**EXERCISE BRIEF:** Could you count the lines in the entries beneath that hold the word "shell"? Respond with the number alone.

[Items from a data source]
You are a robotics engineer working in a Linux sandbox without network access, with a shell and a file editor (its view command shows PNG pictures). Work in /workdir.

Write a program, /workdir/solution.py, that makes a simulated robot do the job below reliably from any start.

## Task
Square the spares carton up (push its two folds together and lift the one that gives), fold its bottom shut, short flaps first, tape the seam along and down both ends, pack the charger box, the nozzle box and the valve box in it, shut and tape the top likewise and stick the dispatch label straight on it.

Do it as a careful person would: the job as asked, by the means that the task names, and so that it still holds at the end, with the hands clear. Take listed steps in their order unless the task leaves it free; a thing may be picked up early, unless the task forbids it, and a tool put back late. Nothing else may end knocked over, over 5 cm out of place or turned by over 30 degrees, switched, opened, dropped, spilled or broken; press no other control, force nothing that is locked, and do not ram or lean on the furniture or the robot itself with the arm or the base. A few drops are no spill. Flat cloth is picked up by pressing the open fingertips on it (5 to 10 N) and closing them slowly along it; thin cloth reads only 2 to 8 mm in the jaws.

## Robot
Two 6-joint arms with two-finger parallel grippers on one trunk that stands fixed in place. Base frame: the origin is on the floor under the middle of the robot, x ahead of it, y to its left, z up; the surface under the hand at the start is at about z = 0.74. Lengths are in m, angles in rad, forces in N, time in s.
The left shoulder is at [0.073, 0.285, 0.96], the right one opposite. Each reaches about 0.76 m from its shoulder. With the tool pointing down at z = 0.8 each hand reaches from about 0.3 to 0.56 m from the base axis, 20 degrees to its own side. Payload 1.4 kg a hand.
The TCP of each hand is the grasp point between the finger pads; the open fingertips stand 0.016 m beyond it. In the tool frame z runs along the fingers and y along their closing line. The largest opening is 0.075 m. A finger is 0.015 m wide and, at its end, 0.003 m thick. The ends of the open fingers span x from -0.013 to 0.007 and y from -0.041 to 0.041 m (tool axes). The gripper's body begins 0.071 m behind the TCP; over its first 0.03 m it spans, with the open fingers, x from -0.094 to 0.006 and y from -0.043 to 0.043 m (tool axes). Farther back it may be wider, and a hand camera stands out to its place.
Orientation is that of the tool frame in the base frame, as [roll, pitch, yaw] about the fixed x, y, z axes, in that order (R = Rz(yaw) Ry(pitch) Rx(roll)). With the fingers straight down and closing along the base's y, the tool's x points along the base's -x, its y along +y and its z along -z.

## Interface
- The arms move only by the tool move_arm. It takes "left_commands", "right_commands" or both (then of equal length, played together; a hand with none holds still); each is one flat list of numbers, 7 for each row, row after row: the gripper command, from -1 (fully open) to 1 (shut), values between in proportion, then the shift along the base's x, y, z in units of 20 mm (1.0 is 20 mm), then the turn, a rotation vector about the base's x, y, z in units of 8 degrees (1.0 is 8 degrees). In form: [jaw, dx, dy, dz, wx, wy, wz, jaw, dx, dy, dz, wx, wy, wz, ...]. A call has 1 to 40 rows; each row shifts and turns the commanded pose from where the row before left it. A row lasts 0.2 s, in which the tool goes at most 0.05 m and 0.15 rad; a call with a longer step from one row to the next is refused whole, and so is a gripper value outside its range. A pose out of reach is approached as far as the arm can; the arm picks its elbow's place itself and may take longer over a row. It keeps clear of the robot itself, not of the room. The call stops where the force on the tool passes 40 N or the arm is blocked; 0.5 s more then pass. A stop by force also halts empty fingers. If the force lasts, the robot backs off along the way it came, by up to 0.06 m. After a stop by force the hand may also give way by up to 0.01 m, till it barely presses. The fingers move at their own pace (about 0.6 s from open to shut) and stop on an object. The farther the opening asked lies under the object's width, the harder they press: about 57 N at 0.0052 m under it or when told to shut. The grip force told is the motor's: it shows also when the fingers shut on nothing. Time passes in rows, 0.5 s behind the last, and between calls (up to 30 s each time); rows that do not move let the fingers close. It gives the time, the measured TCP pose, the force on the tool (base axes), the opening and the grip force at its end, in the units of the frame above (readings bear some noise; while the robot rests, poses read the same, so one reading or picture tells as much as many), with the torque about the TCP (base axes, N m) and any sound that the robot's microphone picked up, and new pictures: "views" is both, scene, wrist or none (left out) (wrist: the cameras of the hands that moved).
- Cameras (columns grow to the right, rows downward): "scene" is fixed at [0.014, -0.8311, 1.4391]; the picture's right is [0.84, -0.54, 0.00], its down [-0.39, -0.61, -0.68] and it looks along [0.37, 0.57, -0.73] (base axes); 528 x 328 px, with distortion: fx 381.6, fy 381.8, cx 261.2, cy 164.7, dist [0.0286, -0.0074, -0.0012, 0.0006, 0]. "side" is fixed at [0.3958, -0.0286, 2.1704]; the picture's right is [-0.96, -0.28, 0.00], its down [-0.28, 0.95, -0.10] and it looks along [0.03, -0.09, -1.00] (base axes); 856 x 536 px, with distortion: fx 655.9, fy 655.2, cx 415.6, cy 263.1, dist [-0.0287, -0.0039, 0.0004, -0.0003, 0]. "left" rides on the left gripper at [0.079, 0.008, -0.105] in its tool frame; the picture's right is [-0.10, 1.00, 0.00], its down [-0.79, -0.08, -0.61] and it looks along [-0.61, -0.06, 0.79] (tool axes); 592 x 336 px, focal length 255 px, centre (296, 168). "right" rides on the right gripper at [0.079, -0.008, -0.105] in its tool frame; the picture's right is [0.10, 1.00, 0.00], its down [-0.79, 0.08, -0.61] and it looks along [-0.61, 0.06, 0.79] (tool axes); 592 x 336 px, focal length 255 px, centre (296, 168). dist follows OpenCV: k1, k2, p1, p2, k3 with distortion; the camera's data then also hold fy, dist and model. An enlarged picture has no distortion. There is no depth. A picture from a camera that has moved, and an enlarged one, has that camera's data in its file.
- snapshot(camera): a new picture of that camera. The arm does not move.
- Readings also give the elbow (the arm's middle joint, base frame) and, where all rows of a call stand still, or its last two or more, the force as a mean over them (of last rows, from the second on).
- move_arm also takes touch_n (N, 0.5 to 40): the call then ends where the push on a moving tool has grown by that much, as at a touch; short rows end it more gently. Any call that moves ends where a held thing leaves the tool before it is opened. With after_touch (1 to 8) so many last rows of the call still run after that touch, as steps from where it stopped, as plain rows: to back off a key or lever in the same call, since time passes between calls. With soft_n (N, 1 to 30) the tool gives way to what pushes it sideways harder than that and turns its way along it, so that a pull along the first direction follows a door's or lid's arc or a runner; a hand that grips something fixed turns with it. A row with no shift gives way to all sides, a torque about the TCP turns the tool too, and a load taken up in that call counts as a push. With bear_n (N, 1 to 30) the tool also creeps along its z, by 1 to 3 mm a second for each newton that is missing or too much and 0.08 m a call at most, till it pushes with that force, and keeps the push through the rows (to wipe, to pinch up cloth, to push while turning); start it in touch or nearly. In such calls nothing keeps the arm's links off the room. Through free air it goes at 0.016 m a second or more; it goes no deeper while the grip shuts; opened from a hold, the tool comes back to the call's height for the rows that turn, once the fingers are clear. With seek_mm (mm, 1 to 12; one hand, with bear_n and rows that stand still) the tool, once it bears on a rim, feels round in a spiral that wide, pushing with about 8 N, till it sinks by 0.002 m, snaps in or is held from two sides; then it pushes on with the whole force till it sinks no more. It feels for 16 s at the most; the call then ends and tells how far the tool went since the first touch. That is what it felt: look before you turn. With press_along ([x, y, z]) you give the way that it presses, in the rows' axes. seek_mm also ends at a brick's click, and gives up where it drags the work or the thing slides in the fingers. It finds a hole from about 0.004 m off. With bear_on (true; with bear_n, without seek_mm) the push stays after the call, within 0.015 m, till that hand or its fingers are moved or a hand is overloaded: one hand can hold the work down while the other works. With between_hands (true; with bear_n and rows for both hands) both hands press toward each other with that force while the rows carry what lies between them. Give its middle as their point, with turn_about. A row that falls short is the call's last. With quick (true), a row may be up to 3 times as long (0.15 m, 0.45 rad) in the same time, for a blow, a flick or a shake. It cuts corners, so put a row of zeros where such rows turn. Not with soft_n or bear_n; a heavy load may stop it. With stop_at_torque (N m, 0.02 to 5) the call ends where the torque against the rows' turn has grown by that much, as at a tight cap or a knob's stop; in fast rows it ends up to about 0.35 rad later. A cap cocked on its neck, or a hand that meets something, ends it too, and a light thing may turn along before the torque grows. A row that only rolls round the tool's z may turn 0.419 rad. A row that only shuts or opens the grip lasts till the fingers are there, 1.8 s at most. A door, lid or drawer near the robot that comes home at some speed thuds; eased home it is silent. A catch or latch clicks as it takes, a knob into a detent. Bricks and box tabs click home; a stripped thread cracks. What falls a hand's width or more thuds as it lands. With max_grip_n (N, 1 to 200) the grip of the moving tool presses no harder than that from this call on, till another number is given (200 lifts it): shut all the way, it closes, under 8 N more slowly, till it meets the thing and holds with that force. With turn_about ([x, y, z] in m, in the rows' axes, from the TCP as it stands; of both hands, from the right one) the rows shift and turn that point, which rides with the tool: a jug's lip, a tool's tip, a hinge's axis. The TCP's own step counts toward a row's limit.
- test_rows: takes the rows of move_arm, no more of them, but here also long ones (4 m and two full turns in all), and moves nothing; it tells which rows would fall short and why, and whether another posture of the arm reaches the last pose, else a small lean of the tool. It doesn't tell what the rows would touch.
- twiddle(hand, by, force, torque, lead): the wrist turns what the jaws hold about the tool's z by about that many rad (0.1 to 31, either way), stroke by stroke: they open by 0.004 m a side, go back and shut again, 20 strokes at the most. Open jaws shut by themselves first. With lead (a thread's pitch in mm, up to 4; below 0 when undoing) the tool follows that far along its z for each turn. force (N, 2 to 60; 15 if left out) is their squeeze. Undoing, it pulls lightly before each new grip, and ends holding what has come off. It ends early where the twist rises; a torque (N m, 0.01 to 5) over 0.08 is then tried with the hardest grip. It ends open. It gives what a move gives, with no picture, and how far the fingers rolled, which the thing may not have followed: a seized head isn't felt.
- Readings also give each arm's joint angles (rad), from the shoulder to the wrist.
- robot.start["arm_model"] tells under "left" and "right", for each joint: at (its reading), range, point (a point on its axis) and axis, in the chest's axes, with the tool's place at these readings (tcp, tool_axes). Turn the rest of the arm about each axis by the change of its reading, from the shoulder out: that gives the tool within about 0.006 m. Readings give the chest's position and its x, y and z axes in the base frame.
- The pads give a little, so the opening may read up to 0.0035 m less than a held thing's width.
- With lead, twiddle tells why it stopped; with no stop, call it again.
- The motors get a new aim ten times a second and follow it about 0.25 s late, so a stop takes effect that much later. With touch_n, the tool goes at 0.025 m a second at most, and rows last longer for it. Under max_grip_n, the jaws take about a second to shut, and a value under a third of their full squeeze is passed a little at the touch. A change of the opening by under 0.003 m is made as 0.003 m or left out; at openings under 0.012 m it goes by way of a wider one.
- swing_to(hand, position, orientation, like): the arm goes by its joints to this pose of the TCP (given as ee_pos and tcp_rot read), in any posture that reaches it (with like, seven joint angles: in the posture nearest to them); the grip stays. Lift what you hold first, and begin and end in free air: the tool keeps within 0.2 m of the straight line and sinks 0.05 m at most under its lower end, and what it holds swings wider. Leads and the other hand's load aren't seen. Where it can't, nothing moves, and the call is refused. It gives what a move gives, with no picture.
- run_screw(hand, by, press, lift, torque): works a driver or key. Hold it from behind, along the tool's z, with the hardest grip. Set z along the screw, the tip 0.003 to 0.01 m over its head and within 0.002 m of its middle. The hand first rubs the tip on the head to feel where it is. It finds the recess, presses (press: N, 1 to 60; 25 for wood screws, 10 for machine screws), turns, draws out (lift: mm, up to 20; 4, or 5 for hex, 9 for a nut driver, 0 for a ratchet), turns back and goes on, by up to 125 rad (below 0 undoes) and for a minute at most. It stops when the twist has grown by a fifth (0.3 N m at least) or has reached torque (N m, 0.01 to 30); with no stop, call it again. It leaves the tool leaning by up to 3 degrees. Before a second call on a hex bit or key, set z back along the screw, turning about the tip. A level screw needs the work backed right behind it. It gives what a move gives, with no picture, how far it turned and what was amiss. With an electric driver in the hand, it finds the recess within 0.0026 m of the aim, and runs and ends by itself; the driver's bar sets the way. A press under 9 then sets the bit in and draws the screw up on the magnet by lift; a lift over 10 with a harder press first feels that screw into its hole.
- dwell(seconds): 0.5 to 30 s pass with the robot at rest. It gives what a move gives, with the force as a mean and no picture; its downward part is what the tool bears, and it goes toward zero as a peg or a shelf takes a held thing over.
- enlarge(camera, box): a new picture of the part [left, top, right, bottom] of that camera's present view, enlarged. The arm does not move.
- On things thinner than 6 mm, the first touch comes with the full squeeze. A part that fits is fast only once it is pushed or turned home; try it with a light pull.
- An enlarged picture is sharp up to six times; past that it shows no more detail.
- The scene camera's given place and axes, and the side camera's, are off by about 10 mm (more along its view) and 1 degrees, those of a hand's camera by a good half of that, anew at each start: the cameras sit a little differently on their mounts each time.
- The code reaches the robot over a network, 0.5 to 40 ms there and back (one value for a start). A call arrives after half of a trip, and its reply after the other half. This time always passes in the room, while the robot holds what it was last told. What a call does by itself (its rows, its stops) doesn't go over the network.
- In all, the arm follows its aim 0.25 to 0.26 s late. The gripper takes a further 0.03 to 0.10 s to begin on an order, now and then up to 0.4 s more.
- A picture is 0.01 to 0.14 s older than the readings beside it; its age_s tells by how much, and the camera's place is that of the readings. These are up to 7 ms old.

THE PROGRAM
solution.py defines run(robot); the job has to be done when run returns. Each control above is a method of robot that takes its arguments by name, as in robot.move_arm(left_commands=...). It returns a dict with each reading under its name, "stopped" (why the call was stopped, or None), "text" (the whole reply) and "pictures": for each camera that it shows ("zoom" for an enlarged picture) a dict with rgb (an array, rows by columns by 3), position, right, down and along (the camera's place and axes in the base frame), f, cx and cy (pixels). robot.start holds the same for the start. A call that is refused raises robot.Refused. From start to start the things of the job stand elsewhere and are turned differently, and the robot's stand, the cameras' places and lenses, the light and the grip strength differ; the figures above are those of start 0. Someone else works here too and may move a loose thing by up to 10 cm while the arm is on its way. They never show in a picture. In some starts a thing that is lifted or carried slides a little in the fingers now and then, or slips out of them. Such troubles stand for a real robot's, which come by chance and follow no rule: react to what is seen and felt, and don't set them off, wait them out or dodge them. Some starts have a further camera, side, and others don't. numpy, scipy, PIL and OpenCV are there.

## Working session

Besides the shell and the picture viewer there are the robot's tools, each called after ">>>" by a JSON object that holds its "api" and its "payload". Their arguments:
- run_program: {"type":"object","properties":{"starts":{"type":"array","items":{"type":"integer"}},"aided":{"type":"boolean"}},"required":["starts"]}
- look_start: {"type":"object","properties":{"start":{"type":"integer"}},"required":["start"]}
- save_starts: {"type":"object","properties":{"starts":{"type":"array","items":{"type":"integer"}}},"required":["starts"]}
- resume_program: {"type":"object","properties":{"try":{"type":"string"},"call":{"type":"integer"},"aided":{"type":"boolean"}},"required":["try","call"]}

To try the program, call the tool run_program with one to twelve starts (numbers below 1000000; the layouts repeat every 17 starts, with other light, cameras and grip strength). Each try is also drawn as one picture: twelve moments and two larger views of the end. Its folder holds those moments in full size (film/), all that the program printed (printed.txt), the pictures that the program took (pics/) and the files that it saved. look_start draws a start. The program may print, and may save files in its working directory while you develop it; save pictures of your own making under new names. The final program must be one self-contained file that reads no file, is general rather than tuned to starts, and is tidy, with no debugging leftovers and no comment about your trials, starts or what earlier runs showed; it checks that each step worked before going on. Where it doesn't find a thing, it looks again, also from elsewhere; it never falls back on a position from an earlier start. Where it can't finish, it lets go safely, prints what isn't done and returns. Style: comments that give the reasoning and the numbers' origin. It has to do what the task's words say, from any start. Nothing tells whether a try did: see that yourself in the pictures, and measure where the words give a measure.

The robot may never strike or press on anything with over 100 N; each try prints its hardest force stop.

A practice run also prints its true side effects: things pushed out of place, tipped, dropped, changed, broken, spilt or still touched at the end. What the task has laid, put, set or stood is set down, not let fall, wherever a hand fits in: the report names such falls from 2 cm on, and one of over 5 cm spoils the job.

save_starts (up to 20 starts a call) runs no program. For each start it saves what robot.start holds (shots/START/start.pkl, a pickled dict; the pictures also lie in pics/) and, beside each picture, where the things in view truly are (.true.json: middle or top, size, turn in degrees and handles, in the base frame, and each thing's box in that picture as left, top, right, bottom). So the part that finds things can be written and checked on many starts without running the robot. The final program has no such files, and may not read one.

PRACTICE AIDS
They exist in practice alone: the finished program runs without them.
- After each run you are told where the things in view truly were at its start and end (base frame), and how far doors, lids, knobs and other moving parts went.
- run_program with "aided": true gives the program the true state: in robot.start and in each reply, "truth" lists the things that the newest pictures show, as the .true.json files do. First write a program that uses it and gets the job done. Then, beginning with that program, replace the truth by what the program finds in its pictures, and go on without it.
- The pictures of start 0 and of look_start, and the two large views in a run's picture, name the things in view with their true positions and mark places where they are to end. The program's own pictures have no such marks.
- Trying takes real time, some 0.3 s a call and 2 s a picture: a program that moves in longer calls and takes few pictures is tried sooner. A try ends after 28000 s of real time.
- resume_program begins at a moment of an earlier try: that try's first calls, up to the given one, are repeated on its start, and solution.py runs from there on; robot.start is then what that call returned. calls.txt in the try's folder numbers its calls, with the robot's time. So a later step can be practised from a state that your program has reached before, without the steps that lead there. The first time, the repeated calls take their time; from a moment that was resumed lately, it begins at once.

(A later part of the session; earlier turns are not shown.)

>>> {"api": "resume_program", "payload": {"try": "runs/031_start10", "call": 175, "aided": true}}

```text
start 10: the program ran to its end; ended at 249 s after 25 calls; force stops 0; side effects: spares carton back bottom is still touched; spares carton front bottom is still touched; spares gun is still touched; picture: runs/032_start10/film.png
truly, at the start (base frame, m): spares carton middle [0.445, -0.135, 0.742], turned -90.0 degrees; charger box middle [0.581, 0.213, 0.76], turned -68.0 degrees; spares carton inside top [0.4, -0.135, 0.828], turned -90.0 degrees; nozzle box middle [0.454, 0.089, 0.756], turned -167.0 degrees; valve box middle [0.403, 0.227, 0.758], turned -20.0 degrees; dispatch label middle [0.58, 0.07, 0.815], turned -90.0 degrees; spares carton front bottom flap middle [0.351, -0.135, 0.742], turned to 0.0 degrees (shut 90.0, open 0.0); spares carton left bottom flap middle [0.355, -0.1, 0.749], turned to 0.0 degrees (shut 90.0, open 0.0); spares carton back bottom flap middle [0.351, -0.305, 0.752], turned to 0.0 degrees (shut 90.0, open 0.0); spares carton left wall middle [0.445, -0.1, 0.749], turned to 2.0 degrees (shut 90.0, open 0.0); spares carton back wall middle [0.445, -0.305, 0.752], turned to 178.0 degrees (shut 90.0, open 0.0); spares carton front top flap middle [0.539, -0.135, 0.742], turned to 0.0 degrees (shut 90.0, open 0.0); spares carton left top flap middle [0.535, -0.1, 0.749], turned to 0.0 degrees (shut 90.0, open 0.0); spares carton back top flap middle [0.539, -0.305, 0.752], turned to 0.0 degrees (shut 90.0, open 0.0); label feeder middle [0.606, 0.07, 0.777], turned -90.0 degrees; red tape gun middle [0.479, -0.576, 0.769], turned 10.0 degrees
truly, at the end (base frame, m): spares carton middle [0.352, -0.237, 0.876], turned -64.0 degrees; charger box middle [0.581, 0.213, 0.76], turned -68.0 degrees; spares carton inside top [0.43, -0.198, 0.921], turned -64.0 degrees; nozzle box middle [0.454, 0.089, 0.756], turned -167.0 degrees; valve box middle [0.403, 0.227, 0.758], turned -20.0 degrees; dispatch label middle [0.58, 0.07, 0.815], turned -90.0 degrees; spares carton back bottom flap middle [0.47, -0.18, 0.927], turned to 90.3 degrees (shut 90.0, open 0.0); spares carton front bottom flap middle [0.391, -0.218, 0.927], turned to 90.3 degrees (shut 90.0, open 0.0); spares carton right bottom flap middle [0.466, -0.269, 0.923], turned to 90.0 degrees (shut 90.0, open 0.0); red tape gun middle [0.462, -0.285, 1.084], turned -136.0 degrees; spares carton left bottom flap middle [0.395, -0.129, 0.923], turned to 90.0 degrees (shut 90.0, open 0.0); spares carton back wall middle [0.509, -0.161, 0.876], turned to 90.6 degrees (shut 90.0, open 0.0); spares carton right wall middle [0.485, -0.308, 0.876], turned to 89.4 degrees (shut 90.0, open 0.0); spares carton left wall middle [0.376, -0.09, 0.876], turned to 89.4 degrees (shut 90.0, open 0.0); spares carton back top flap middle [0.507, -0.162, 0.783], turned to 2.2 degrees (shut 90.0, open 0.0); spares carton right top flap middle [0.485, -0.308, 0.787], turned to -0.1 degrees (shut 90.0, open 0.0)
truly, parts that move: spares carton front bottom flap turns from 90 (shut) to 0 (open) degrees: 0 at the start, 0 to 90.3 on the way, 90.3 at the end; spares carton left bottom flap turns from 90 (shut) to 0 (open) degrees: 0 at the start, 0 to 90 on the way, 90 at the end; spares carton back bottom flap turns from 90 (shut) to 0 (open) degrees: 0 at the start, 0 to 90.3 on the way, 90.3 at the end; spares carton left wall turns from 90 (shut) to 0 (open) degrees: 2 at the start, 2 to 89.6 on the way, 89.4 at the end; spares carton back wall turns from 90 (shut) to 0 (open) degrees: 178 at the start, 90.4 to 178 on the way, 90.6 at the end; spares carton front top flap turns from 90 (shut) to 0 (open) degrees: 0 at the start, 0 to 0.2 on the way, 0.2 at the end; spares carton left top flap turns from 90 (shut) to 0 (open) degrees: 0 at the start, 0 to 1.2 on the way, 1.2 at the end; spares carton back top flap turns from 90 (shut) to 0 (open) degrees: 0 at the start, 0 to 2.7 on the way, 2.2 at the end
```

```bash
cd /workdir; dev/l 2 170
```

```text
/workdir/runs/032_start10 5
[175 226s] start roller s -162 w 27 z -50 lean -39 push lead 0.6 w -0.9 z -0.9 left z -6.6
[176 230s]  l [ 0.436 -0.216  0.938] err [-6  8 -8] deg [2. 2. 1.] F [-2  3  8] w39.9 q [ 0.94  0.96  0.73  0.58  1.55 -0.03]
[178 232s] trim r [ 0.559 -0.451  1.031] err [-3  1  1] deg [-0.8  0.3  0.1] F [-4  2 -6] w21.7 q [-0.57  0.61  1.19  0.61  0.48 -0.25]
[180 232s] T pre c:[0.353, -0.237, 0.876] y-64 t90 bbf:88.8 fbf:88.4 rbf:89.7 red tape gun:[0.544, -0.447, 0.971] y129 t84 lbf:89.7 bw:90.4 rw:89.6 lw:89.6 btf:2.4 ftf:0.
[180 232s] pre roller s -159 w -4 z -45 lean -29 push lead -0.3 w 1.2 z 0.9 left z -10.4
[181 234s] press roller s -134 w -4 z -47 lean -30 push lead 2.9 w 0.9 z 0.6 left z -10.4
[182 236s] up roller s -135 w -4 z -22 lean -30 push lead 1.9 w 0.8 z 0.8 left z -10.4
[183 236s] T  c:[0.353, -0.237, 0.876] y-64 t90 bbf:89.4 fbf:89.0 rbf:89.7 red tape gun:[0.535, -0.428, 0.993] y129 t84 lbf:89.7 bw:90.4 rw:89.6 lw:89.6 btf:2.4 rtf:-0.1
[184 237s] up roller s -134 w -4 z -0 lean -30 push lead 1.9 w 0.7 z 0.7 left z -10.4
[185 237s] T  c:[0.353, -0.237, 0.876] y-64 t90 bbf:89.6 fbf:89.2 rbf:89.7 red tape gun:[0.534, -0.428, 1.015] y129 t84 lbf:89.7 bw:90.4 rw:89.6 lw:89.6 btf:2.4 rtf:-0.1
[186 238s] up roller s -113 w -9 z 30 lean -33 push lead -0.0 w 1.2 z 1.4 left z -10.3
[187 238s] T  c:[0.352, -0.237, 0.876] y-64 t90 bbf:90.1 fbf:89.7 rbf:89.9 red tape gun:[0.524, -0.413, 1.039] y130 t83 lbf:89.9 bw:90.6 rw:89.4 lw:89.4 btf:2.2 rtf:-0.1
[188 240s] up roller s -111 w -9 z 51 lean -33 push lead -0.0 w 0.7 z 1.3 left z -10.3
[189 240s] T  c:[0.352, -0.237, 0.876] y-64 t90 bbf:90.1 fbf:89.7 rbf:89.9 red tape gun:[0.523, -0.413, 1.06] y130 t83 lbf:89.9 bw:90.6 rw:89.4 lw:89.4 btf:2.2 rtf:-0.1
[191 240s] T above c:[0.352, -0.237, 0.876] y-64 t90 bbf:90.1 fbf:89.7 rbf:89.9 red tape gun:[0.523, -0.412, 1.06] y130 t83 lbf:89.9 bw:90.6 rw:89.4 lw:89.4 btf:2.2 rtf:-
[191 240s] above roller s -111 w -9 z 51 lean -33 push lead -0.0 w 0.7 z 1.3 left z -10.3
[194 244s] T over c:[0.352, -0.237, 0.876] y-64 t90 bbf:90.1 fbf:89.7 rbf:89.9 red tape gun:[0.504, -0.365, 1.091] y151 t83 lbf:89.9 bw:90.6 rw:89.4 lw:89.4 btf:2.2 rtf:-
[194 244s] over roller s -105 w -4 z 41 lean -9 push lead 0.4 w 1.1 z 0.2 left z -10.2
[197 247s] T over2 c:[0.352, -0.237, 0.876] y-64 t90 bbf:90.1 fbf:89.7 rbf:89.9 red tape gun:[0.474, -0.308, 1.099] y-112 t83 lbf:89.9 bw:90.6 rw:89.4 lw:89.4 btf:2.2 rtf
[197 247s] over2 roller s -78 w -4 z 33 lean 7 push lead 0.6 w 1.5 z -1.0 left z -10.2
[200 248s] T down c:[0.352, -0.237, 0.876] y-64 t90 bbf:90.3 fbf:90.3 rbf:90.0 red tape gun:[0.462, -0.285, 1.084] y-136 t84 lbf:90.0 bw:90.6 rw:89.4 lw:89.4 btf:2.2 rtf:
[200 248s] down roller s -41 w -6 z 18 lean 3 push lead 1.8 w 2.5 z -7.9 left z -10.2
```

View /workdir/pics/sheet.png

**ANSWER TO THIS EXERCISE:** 2